ExponentialBayesianEstimator

protected ExponentialBayesianEstimator(BayesianParameter<Double,ExponentialDistribution,GammaDistribution> parameter)
Creates a new instance of ExponentialBayesianEstimator

Parameters:
parameter - Bayesian parameter describing this conjugate relationship.
Method Detail

createParameter

public ExponentialBayesianEstimator.Parameter createParameter(ExponentialDistribution conditional,
                                                              GammaDistribution prior)
Description copied from interface: ConjugatePriorBayesianEstimator
Creates a parameter linking the conditional and prior distributions

Specified by:
createParameter in interface ConjugatePriorBayesianEstimator<Double,Double,ExponentialDistribution,GammaDistribution>
Parameters:
conditional - Distribution from which observations are generated
prior - Distribution that generates parameters for the conditional
Returns:
Parameter describing the relationship between the conditional and prior

update

public void update(GammaDistribution belief,
                   Double data)
Description copied from interface: IncrementalLearner
The update method updates an object of ResultType using the given new data of type DataType, using some form of "learning" algorithm.

Specified by:
update in interface IncrementalLearner<Double,GammaDistribution>
Parameters:
belief - The object to update.
data - The new data for the learning algorithm to use to update the object.

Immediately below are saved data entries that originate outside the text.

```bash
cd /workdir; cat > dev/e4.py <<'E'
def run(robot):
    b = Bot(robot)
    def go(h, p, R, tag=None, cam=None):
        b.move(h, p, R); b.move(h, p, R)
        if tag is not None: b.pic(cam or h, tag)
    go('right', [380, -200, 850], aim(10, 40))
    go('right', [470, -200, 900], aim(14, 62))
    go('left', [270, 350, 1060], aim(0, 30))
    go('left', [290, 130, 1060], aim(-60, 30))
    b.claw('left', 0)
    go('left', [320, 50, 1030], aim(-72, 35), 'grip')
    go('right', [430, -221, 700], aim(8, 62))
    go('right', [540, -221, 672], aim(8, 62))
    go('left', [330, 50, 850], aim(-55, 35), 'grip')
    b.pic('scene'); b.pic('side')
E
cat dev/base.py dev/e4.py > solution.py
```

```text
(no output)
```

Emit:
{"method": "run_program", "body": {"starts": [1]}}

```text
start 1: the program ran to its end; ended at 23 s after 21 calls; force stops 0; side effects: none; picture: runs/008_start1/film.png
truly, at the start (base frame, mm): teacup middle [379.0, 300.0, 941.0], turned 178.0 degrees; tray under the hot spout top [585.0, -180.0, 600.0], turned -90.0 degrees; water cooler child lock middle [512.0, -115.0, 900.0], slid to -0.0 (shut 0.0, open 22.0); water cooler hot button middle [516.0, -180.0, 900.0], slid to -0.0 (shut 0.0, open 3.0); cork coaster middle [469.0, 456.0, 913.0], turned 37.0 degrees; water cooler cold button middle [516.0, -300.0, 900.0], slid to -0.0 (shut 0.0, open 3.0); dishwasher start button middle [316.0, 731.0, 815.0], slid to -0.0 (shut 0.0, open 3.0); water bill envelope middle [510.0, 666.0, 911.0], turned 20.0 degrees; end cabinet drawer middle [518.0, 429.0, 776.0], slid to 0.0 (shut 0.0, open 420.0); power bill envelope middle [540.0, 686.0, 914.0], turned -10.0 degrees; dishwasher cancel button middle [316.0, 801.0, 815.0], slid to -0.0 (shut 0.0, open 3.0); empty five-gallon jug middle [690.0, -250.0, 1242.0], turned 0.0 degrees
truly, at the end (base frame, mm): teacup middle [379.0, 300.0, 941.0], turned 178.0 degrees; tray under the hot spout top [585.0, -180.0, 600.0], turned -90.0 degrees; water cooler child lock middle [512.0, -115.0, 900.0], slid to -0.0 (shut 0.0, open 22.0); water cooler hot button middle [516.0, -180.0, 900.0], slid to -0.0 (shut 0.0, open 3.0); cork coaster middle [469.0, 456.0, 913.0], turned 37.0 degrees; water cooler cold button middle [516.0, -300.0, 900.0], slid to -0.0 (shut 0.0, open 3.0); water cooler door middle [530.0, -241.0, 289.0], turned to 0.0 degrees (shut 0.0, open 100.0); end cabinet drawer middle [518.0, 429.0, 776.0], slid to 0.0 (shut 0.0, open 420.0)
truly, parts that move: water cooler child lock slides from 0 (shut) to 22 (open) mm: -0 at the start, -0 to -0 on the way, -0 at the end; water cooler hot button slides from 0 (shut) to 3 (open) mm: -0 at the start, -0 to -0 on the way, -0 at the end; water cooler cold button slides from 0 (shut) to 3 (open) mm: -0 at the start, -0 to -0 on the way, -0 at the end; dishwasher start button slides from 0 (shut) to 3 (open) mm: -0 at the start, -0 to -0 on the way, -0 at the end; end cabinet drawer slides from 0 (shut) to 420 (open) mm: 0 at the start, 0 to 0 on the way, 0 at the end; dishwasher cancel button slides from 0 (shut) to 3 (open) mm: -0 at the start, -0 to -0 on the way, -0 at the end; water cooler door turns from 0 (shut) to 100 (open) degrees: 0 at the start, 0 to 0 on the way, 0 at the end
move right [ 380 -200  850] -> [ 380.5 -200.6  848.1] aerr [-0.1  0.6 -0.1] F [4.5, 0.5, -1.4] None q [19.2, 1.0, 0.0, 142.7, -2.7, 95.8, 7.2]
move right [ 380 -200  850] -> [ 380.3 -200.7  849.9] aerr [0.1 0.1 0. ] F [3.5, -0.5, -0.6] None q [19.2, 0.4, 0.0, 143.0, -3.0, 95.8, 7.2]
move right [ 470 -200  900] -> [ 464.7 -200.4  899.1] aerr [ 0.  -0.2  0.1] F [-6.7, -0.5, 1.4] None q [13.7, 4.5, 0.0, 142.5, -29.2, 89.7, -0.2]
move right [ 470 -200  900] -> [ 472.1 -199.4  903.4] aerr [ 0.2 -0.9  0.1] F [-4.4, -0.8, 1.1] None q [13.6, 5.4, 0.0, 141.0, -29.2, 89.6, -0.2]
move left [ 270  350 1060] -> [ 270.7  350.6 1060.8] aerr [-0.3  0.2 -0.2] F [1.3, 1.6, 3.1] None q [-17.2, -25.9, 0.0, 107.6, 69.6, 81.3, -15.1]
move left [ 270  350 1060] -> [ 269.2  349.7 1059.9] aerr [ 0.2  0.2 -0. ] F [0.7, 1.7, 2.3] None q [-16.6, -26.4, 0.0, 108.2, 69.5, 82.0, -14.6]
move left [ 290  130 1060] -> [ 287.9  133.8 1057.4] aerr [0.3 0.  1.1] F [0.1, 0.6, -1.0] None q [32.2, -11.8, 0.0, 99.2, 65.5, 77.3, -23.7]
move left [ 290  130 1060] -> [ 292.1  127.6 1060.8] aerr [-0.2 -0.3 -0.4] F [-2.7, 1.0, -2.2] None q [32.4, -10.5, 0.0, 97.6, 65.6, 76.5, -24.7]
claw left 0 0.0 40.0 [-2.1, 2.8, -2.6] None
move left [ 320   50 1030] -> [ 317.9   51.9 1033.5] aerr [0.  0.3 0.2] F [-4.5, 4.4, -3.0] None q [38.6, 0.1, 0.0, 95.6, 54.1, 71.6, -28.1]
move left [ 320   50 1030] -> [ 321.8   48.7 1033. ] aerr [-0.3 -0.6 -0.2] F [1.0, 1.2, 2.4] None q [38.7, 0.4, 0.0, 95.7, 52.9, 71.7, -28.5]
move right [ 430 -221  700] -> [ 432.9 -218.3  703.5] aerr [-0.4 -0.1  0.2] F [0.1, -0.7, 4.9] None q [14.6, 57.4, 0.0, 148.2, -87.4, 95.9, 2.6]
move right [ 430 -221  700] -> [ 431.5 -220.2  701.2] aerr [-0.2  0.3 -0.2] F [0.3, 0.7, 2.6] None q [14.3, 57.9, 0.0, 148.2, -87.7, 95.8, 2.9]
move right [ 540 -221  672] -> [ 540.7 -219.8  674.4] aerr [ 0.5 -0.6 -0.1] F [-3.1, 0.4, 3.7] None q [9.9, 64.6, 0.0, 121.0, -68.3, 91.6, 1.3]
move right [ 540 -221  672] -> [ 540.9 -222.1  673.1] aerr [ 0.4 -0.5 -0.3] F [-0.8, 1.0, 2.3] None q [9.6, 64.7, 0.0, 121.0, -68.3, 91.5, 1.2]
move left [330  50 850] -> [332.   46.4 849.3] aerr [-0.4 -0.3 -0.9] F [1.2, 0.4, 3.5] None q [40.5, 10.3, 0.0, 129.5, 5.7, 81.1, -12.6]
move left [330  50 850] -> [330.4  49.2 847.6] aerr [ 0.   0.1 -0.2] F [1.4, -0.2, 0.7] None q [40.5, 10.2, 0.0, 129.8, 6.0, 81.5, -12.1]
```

computeEquivalentSampleSize

public double computeEquivalentSampleSize(GammaDistribution belief)
Description copied from interface: ConjugatePriorBayesianEstimator
Computes the equivalent sample size of using the given prior. This is effectively how many samples of bias the prior injects into the estimate.

Specified by:
computeEquivalentSampleSize in interface ConjugatePriorBayesianEstimator<Double,Double,ExponentialDistribution,GammaDistribution>
Parameters:
belief - Prior belief to measure.
Returns:
Equivalent sample size of the initial belief.

createPredictiveDistribution

public ParetoDistribution createPredictiveDistribution(GammaDistribution posterior)
Description copied from interface: BayesianEstimatorPredictor
Creates the predictive distribution of new data given the posterior. This is equivalent to evaluating the integral of: p( newdata | data ) = integral( conditional( newdata | data, parameters ) * p( parameters | data ) dparameters )

Specified by:
createPredictiveDistribution in interface BayesianEstimatorPredictor<Double,Double,GammaDistribution>
Parameters:
posterior - Posterior distribution from which to compute the predictive posterior.
Returns:
Predictive distribution of new data given the observed data.